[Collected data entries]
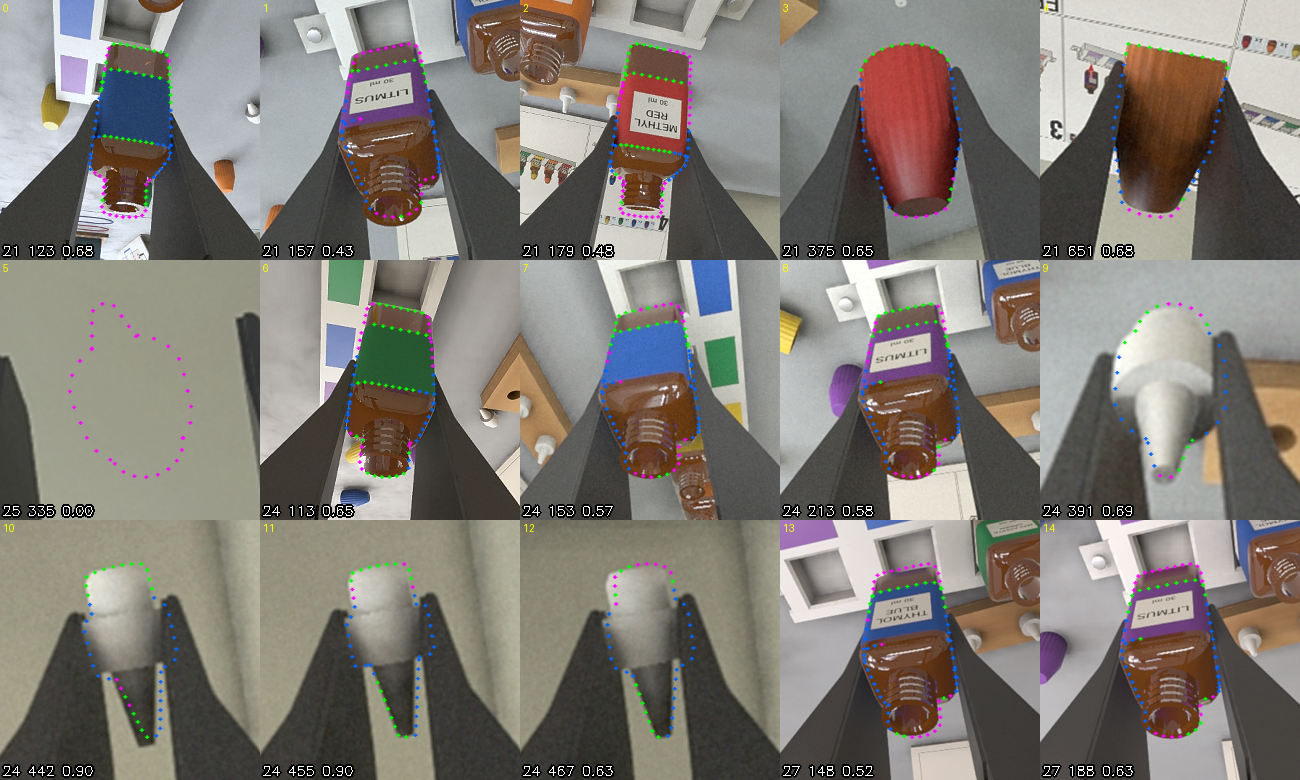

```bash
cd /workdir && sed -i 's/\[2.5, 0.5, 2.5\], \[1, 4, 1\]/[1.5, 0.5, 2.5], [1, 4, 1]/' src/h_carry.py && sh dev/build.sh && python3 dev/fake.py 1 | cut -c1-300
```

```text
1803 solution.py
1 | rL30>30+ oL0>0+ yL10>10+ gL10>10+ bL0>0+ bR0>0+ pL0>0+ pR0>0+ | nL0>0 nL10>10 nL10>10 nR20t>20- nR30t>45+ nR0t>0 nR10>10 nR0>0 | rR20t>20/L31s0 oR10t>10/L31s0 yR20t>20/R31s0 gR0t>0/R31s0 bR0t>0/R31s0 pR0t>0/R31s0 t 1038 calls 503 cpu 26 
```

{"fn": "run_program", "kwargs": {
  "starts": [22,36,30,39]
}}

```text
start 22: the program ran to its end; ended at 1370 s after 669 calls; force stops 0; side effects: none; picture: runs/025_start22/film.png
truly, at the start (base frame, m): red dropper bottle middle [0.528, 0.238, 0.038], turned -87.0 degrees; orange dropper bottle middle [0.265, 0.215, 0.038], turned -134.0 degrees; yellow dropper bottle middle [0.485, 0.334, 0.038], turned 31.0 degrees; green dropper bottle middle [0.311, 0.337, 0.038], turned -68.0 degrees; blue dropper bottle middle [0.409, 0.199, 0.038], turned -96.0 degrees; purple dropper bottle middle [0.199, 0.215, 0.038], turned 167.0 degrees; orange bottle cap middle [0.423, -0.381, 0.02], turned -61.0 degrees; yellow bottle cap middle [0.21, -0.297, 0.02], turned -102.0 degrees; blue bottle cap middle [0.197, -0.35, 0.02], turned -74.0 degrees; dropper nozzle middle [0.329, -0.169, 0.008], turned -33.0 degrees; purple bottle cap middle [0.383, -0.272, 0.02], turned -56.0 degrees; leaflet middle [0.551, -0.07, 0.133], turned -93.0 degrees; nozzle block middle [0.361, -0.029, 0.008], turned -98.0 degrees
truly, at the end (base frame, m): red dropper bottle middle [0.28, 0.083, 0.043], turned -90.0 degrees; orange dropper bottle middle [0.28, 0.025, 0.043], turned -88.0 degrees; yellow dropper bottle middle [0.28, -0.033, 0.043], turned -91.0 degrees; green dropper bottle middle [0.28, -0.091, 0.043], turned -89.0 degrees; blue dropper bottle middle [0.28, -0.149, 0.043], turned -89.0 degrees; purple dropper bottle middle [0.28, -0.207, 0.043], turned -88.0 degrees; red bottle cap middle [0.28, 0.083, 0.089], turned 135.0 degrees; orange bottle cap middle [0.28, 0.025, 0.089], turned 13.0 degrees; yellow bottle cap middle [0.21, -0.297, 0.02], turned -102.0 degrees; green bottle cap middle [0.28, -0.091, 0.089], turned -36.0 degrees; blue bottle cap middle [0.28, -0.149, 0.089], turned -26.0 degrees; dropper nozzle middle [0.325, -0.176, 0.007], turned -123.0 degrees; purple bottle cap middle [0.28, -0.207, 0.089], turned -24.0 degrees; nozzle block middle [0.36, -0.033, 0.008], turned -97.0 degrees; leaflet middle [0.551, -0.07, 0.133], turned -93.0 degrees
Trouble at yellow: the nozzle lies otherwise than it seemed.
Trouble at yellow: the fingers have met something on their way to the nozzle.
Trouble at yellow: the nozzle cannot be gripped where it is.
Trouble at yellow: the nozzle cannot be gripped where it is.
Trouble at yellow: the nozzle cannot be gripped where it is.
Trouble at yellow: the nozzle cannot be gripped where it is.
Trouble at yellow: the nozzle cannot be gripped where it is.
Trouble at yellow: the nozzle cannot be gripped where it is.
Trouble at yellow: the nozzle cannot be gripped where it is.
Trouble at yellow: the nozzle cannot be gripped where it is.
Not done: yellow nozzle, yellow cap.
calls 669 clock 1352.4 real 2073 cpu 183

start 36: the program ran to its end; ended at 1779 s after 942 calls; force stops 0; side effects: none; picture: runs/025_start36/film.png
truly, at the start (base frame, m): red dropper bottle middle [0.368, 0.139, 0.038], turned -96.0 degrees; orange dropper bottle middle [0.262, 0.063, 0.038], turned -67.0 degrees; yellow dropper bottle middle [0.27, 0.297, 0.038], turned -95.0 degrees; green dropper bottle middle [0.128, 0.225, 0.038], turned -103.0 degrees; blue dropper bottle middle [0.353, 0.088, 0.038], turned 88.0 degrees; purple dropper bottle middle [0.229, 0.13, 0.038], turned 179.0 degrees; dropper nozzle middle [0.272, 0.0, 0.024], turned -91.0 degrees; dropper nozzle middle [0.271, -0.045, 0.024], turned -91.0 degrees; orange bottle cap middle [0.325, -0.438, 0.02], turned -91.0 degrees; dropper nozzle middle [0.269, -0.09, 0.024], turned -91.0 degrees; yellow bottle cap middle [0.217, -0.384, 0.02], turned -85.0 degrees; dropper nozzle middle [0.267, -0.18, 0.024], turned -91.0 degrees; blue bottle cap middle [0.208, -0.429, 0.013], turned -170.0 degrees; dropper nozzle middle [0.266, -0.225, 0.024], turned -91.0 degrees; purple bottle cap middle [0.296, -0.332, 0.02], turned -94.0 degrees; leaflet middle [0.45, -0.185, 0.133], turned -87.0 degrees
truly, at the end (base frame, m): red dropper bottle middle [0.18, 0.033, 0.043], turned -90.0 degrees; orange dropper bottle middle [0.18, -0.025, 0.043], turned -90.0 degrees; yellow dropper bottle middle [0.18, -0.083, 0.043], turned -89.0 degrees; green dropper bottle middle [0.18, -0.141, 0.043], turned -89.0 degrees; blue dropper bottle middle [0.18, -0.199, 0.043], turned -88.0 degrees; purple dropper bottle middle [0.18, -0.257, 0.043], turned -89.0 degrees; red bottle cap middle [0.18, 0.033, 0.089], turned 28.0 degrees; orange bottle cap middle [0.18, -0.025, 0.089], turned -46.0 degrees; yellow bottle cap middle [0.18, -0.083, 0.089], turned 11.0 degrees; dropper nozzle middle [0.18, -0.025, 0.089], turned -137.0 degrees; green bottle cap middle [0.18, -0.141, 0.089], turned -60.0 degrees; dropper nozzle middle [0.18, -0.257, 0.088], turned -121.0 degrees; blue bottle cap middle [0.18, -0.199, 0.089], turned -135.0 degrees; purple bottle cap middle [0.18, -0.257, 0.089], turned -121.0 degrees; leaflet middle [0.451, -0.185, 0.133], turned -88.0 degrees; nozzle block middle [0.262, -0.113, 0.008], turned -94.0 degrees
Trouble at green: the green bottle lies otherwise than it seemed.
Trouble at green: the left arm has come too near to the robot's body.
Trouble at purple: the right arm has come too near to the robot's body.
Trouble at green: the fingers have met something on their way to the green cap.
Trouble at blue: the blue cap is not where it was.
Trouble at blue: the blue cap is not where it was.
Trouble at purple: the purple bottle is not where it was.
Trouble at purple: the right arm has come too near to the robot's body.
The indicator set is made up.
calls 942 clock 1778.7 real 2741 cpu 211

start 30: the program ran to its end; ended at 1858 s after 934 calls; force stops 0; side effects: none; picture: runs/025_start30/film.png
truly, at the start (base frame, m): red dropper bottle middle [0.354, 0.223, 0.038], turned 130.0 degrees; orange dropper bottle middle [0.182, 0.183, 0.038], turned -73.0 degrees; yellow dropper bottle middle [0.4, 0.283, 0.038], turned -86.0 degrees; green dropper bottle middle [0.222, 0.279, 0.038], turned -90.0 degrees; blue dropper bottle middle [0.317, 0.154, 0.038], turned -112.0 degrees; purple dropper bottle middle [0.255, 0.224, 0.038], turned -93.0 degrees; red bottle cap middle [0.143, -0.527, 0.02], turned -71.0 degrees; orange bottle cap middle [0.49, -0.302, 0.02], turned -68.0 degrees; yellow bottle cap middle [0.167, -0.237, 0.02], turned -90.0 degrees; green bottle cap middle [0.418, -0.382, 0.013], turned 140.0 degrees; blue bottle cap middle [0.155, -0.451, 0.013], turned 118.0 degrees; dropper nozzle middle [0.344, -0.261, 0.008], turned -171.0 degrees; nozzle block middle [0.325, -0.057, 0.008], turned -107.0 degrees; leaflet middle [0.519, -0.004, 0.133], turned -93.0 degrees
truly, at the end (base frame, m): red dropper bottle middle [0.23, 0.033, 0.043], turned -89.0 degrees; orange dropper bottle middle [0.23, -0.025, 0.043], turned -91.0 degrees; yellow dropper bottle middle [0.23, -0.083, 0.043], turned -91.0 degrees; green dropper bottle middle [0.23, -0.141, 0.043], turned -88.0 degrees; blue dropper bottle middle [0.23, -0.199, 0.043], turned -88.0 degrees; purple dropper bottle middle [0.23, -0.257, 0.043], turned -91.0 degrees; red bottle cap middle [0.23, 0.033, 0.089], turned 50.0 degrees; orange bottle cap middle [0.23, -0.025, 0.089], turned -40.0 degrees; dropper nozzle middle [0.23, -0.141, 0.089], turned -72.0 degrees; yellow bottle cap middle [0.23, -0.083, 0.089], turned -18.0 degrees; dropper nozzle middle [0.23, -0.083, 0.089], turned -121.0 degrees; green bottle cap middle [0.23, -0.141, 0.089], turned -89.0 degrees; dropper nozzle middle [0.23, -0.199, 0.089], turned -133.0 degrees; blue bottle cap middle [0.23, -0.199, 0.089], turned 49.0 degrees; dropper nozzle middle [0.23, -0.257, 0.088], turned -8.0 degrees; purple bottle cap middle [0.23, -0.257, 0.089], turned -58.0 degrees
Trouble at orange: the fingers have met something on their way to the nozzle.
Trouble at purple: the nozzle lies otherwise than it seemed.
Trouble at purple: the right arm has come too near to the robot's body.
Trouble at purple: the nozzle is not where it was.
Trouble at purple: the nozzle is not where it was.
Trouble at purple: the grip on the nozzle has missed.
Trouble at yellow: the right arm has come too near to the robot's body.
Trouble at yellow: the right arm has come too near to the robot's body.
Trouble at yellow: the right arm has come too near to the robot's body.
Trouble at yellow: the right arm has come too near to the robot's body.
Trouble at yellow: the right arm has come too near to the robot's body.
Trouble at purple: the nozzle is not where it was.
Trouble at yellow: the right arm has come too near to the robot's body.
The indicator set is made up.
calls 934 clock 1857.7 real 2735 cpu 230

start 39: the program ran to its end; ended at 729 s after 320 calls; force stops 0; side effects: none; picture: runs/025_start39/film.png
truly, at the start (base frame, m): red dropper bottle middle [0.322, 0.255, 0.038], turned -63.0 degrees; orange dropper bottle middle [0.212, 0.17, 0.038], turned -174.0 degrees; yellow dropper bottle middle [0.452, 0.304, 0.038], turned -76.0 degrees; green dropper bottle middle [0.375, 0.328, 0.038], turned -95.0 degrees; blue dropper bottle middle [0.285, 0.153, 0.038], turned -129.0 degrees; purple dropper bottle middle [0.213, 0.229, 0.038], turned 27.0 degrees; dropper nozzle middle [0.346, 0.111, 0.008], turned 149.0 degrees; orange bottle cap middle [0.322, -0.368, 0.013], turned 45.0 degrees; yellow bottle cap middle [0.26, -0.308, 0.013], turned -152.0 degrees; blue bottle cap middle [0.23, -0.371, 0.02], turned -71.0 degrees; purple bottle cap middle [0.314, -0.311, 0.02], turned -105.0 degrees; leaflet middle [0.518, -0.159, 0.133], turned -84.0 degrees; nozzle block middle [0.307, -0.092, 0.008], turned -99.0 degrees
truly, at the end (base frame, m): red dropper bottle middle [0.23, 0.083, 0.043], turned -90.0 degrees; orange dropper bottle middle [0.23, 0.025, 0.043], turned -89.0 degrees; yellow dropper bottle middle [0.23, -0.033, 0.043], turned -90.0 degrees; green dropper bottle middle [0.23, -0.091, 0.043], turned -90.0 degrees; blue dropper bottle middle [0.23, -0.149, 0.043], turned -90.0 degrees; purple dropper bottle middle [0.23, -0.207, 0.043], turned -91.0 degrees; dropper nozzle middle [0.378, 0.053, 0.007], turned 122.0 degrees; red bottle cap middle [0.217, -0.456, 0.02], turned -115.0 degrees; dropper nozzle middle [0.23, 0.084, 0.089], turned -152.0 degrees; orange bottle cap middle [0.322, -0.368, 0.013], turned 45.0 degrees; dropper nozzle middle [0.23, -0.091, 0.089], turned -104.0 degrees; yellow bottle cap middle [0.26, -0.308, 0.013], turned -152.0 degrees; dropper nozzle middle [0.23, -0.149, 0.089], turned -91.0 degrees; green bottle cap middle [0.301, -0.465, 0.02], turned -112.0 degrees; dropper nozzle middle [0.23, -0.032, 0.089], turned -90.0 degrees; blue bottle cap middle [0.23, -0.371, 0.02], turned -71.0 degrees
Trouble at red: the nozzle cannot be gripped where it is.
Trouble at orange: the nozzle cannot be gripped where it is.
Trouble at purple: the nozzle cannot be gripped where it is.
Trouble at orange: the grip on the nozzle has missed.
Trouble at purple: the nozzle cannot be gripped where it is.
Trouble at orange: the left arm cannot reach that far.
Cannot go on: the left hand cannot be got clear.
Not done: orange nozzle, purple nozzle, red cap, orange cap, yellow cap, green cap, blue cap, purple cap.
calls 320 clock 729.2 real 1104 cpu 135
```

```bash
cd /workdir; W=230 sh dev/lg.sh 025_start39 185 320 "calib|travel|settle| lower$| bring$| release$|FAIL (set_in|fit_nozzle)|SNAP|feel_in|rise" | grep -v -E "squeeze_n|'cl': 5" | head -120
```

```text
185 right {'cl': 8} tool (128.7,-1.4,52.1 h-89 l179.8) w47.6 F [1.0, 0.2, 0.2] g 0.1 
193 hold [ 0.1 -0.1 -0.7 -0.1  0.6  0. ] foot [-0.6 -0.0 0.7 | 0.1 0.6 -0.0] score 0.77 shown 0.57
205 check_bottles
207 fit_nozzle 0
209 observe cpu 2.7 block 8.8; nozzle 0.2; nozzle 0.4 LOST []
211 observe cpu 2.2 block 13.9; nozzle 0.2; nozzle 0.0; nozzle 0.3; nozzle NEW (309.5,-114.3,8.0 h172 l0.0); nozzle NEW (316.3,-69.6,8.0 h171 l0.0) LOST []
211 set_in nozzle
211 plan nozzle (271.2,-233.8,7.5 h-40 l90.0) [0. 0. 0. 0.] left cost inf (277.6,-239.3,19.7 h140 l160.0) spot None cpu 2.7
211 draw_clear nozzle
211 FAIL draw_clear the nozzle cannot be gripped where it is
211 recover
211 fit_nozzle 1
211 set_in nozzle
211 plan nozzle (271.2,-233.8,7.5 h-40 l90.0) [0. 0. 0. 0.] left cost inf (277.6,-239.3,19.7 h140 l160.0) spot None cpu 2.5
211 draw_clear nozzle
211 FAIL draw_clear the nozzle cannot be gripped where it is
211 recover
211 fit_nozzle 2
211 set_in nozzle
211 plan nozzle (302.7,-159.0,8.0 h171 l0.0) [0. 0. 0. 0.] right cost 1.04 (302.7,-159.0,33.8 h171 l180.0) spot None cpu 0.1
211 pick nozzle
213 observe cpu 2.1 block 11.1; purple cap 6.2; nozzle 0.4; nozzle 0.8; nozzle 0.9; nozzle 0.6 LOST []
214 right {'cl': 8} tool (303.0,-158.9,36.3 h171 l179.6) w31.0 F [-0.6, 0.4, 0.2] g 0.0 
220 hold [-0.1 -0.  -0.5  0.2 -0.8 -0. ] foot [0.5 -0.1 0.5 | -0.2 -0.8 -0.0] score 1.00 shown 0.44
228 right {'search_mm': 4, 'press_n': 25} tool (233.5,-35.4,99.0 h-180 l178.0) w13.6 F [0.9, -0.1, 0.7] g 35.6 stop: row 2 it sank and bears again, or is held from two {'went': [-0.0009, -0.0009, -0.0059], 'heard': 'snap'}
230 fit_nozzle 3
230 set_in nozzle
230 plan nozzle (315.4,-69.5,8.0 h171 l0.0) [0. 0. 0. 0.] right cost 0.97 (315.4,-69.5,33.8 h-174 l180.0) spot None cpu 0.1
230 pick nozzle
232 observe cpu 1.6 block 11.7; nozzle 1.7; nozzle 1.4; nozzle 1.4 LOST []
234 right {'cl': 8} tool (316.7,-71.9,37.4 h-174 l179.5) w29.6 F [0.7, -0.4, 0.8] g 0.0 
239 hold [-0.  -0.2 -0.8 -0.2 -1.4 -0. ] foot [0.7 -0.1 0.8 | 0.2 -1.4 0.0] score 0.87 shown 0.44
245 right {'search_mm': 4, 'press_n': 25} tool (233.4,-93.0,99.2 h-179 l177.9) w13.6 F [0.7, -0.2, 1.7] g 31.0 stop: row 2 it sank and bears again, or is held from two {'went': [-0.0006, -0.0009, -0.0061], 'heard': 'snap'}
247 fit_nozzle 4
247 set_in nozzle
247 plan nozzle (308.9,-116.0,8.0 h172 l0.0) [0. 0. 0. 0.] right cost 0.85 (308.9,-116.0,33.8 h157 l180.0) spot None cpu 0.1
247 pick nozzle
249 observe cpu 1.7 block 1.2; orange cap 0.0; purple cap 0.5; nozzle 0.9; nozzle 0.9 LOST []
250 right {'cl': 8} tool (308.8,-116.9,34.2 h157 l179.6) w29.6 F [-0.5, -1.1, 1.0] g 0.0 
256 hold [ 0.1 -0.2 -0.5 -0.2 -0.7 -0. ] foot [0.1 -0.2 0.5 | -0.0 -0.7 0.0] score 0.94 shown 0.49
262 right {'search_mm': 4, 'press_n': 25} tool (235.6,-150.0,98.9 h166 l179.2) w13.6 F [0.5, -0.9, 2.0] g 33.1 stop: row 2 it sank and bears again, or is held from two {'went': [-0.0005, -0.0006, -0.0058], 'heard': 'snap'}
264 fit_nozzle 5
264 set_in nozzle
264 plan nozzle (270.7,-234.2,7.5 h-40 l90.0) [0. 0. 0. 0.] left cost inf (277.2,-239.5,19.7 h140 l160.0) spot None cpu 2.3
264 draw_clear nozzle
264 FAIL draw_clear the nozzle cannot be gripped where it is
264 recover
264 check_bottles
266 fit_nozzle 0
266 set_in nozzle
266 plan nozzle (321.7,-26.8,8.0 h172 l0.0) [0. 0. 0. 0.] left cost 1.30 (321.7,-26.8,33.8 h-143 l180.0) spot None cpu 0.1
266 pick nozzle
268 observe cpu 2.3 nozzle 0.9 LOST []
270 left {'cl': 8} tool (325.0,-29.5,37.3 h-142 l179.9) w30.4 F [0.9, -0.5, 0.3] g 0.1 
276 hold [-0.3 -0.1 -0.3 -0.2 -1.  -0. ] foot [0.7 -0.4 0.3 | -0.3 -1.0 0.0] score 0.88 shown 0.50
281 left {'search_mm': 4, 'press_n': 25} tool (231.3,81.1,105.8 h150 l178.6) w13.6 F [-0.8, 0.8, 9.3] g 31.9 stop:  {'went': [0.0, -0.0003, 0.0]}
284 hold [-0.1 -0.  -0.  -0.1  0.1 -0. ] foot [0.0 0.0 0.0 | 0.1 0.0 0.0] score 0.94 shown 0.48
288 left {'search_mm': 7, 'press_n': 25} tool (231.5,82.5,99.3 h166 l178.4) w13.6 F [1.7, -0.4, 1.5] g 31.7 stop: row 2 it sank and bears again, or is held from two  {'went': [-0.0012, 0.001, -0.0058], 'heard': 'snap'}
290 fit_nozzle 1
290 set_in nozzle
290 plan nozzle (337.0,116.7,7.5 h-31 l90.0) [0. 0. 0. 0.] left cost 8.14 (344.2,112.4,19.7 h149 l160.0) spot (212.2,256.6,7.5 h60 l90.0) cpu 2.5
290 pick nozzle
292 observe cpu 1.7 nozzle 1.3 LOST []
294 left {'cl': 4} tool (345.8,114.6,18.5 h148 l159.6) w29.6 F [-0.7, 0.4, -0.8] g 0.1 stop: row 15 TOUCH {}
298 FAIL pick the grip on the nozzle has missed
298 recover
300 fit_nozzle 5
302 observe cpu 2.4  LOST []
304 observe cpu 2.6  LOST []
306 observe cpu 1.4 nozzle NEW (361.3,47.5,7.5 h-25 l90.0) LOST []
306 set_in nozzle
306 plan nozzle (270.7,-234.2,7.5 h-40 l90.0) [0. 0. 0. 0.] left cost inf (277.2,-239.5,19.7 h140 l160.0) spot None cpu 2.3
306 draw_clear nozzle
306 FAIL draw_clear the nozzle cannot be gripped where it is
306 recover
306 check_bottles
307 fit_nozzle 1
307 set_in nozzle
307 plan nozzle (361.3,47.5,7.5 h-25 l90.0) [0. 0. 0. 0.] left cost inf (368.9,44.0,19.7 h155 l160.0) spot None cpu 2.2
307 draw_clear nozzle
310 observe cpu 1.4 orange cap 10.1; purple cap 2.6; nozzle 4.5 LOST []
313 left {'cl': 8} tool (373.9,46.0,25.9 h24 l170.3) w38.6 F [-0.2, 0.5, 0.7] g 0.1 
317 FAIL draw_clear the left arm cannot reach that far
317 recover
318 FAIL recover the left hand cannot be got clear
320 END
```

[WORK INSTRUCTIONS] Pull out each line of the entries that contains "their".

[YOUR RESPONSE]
Trouble at yellow: the fingers have met something on their way to the nozzle.
Trouble at green: the fingers have met something on their way to the green cap.
Trouble at orange: the fingers have met something on their way to the nozzle.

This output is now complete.